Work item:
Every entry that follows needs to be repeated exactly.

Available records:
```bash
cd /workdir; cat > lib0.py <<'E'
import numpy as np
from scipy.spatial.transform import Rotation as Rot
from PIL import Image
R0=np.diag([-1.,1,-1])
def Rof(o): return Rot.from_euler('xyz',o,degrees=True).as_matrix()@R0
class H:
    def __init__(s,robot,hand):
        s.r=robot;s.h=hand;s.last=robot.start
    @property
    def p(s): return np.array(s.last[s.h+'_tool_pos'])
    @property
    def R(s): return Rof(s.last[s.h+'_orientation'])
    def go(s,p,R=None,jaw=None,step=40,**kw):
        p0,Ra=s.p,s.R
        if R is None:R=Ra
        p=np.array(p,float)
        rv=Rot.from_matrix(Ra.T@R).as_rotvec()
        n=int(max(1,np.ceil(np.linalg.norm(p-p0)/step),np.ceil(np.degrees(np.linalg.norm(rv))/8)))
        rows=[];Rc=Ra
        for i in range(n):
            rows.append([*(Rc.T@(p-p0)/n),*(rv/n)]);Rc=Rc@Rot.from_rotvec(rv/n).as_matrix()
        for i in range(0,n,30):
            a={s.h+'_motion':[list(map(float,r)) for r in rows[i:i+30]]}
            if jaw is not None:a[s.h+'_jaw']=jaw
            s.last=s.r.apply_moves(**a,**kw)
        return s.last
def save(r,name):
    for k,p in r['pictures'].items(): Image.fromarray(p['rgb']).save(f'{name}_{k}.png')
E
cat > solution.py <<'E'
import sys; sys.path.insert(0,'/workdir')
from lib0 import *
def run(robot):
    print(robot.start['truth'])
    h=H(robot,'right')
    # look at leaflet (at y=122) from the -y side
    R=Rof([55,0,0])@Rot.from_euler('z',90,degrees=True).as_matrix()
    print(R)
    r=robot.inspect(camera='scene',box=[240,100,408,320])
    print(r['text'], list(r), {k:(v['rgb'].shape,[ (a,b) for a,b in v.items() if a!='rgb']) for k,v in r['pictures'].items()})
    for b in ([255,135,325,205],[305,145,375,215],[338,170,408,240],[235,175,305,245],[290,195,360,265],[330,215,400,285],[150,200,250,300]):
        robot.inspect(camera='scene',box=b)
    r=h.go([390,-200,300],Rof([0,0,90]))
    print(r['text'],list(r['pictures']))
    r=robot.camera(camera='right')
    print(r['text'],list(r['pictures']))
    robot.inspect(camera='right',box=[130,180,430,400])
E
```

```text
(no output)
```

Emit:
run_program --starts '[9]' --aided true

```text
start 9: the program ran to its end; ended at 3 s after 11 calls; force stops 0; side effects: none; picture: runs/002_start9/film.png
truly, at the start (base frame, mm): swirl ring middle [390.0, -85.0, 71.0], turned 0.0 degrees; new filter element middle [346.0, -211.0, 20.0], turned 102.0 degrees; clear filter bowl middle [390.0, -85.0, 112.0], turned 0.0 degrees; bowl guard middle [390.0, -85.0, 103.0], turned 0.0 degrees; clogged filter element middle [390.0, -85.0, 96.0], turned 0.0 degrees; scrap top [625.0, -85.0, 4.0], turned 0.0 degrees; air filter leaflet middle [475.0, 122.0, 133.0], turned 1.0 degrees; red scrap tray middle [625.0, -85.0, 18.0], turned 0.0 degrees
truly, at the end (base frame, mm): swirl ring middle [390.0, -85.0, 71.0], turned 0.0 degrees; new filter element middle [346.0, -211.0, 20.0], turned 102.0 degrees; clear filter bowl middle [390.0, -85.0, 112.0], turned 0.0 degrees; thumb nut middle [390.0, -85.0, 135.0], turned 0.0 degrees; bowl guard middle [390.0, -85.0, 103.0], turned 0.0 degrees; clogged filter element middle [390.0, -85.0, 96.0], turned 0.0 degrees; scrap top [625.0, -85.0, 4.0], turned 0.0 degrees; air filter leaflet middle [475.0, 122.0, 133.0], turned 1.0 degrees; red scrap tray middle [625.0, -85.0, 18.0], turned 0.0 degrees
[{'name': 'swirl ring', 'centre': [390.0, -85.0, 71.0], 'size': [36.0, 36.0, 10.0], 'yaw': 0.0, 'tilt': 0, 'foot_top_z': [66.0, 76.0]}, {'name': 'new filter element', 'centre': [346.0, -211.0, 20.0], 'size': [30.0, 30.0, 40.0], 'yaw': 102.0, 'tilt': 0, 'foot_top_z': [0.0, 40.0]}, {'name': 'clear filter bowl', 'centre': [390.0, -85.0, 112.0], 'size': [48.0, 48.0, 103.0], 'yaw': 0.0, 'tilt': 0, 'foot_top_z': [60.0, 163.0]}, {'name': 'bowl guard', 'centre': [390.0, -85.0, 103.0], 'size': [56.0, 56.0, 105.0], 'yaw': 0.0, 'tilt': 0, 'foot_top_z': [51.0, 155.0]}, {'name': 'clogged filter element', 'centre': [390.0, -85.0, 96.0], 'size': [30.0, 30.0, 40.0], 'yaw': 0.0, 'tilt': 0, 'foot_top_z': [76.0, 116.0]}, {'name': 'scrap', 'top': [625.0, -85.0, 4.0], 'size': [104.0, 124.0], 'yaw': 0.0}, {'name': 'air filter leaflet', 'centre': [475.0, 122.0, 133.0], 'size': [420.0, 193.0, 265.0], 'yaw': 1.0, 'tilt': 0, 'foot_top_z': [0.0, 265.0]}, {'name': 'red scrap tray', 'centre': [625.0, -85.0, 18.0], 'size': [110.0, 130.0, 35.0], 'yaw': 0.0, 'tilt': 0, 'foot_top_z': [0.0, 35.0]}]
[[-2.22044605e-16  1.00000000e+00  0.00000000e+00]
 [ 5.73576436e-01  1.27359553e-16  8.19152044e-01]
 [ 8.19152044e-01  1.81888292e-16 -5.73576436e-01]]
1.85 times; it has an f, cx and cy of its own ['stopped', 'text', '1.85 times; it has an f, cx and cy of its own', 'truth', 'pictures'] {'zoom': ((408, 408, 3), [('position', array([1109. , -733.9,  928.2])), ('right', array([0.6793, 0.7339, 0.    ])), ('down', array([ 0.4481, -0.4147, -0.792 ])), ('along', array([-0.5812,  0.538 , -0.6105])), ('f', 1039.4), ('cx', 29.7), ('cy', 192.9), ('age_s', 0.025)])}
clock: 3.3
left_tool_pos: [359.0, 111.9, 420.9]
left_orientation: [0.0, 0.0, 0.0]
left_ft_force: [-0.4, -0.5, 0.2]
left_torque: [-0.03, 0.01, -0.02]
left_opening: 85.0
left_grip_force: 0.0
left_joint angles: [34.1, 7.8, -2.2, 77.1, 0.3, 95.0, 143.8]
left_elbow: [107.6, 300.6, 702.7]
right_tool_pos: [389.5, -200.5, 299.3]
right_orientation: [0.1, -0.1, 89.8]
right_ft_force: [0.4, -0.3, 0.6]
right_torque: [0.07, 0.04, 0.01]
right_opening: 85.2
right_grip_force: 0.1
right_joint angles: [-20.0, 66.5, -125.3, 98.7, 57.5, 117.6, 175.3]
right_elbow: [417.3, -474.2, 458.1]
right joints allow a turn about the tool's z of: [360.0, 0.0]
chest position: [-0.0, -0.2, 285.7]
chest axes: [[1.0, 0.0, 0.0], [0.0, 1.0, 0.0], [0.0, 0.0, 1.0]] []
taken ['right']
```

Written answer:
```bash
cd /workdir; cat > lib0.py <<'E'
import numpy as np
from scipy.spatial.transform import Rotation as Rot
from PIL import Image
R0=np.diag([-1.,1,-1])
def Rof(o): return Rot.from_euler('xyz',o,degrees=True).as_matrix()@R0
class H:
    def __init__(s,robot,hand):
        s.r=robot;s.h=hand;s.last=robot.start
    @property
    def p(s): return np.array(s.last[s.h+'_tool_pos'])
    @property
    def R(s): return Rof(s.last[s.h+'_orientation'])
    def go(s,p,R=None,jaw=None,step=40,**kw):
        p0,Ra=s.p,s.R
        if R is None:R=Ra
        p=np.array(p,float)
        rv=Rot.from_matrix(Ra.T@R).as_rotvec()
        n=int(max(1,np.ceil(np.linalg.norm(p-p0)/step),np.ceil(np.degrees(np.linalg.norm(rv))/8)))
        rows=[];Rc=Ra
        for i in range(n):
            rows.append([*(Rc.T@(p-p0)/n),*(rv/n)]);Rc=Rc@Rot.from_rotvec(rv/n).as_matrix()
        for i in range(0,n,30):
            a={s.h+'_motion':[list(map(float,r)) for r in rows[i:i+30]]}
            if jaw is not None:a[s.h+'_jaw']=jaw
            s.last=s.r.apply_moves(**a,**kw)
        return s.last
def save(r,name):
    for k,p in r['pictures'].items(): Image.fromarray(p['rgb']).save(f'{name}_{k}.png')
E
cat > solution.py <<'E'
import sys; sys.path.insert(0,'/workdir')
from lib0 import *
def run(robot):
    print(robot.start['truth'])
    h=H(robot,'right')
    # look at leaflet (at y=122) from the -y side
    R=Rof([55,0,0])@Rot.from_euler('z',90,degrees=True).as_matrix()
    print(R)
    r=robot.inspect(camera='scene',box=[240,100,408,320])
    print(r['text'], list(r), {k:(v['rgb'].shape,[ (a,b) for a,b in v.items() if a!='rgb']) for k,v in r['pictures'].items()})
    for b in ([255,135,325,205],[305,145,375,215],[338,170,408,240],[235,175,305,245],[290,195,360,265],[330,215,400,285],[150,200,250,300]):
        robot.inspect(camera='scene',box=b)
    r=h.go([390,-200,300],Rof([0,0,90]))
    print(r['text'],list(r['pictures']))
    r=robot.camera(camera='right')
    print(r['text'],list(r['pictures']))
    robot.inspect(camera='right',box=[130,180,430,400])
E
```

```text
(no output)
```

Emit:
run_program --starts '[9]' --aided true

```text
start 9: the program ran to its end; ended at 3 s after 11 calls; force stops 0; side effects: none; picture: runs/002_start9/film.png
truly, at the start (base frame, mm): swirl ring middle [390.0, -85.0, 71.0], turned 0.0 degrees; new filter element middle [346.0, -211.0, 20.0], turned 102.0 degrees; clear filter bowl middle [390.0, -85.0, 112.0], turned 0.0 degrees; bowl guard middle [390.0, -85.0, 103.0], turned 0.0 degrees; clogged filter element middle [390.0, -85.0, 96.0], turned 0.0 degrees; scrap top [625.0, -85.0, 4.0], turned 0.0 degrees; air filter leaflet middle [475.0, 122.0, 133.0], turned 1.0 degrees; red scrap tray middle [625.0, -85.0, 18.0], turned 0.0 degrees
truly, at the end (base frame, mm): swirl ring middle [390.0, -85.0, 71.0], turned 0.0 degrees; new filter element middle [346.0, -211.0, 20.0], turned 102.0 degrees; clear filter bowl middle [390.0, -85.0, 112.0], turned 0.0 degrees; thumb nut middle [390.0, -85.0, 135.0], turned 0.0 degrees; bowl guard middle [390.0, -85.0, 103.0], turned 0.0 degrees; clogged filter element middle [390.0, -85.0, 96.0], turned 0.0 degrees; scrap top [625.0, -85.0, 4.0], turned 0.0 degrees; air filter leaflet middle [475.0, 122.0, 133.0], turned 1.0 degrees; red scrap tray middle [625.0, -85.0, 18.0], turned 0.0 degrees
[{'name': 'swirl ring', 'centre': [390.0, -85.0, 71.0], 'size': [36.0, 36.0, 10.0], 'yaw': 0.0, 'tilt': 0, 'foot_top_z': [66.0, 76.0]}, {'name': 'new filter element', 'centre': [346.0, -211.0, 20.0], 'size': [30.0, 30.0, 40.0], 'yaw': 102.0, 'tilt': 0, 'foot_top_z': [0.0, 40.0]}, {'name': 'clear filter bowl', 'centre': [390.0, -85.0, 112.0], 'size': [48.0, 48.0, 103.0], 'yaw': 0.0, 'tilt': 0, 'foot_top_z': [60.0, 163.0]}, {'name': 'bowl guard', 'centre': [390.0, -85.0, 103.0], 'size': [56.0, 56.0, 105.0], 'yaw': 0.0, 'tilt': 0, 'foot_top_z': [51.0, 155.0]}, {'name': 'clogged filter element', 'centre': [390.0, -85.0, 96.0], 'size': [30.0, 30.0, 40.0], 'yaw': 0.0, 'tilt': 0, 'foot_top_z': [76.0, 116.0]}, {'name': 'scrap', 'top': [625.0, -85.0, 4.0], 'size': [104.0, 124.0], 'yaw': 0.0}, {'name': 'air filter leaflet', 'centre': [475.0, 122.0, 133.0], 'size': [420.0, 193.0, 265.0], 'yaw': 1.0, 'tilt': 0, 'foot_top_z': [0.0, 265.0]}, {'name': 'red scrap tray', 'centre': [625.0, -85.0, 18.0], 'size': [110.0, 130.0, 35.0], 'yaw': 0.0, 'tilt': 0, 'foot_top_z': [0.0, 35.0]}]
[[-2.22044605e-16  1.00000000e+00  0.00000000e+00]
 [ 5.73576436e-01  1.27359553e-16  8.19152044e-01]
 [ 8.19152044e-01  1.81888292e-16 -5.73576436e-01]]
1.85 times; it has an f, cx and cy of its own ['stopped', 'text', '1.85 times; it has an f, cx and cy of its own', 'truth', 'pictures'] {'zoom': ((408, 408, 3), [('position', array([1109. , -733.9,  928.2])), ('right', array([0.6793, 0.7339, 0.    ])), ('down', array([ 0.4481, -0.4147, -0.792 ])), ('along', array([-0.5812,  0.538 , -0.6105])), ('f', 1039.4), ('cx', 29.7), ('cy', 192.9), ('age_s', 0.025)])}
clock: 3.3
left_tool_pos: [359.0, 111.9, 420.9]
left_orientation: [0.0, 0.0, 0.0]
left_ft_force: [-0.4, -0.5, 0.2]
left_torque: [-0.03, 0.01, -0.02]
left_opening: 85.0
left_grip_force: 0.0
left_joint angles: [34.1, 7.8, -2.2, 77.1, 0.3, 95.0, 143.8]
left_elbow: [107.6, 300.6, 702.7]
right_tool_pos: [389.5, -200.5, 299.3]
right_orientation: [0.1, -0.1, 89.8]
right_ft_force: [0.4, -0.3, 0.6]
right_torque: [0.07, 0.04, 0.01]
right_opening: 85.2
right_grip_force: 0.1
right_joint angles: [-20.0, 66.5, -125.3, 98.7, 57.5, 117.6, 175.3]
right_elbow: [417.3, -474.2, 458.1]
right joints allow a turn about the tool's z of: [360.0, 0.0]
chest position: [-0.0, -0.2, 285.7]
chest axes: [[1.0, 0.0, 0.0], [0.0, 1.0, 0.0], [0.0, 0.0, 1.0]] []
taken ['right']
```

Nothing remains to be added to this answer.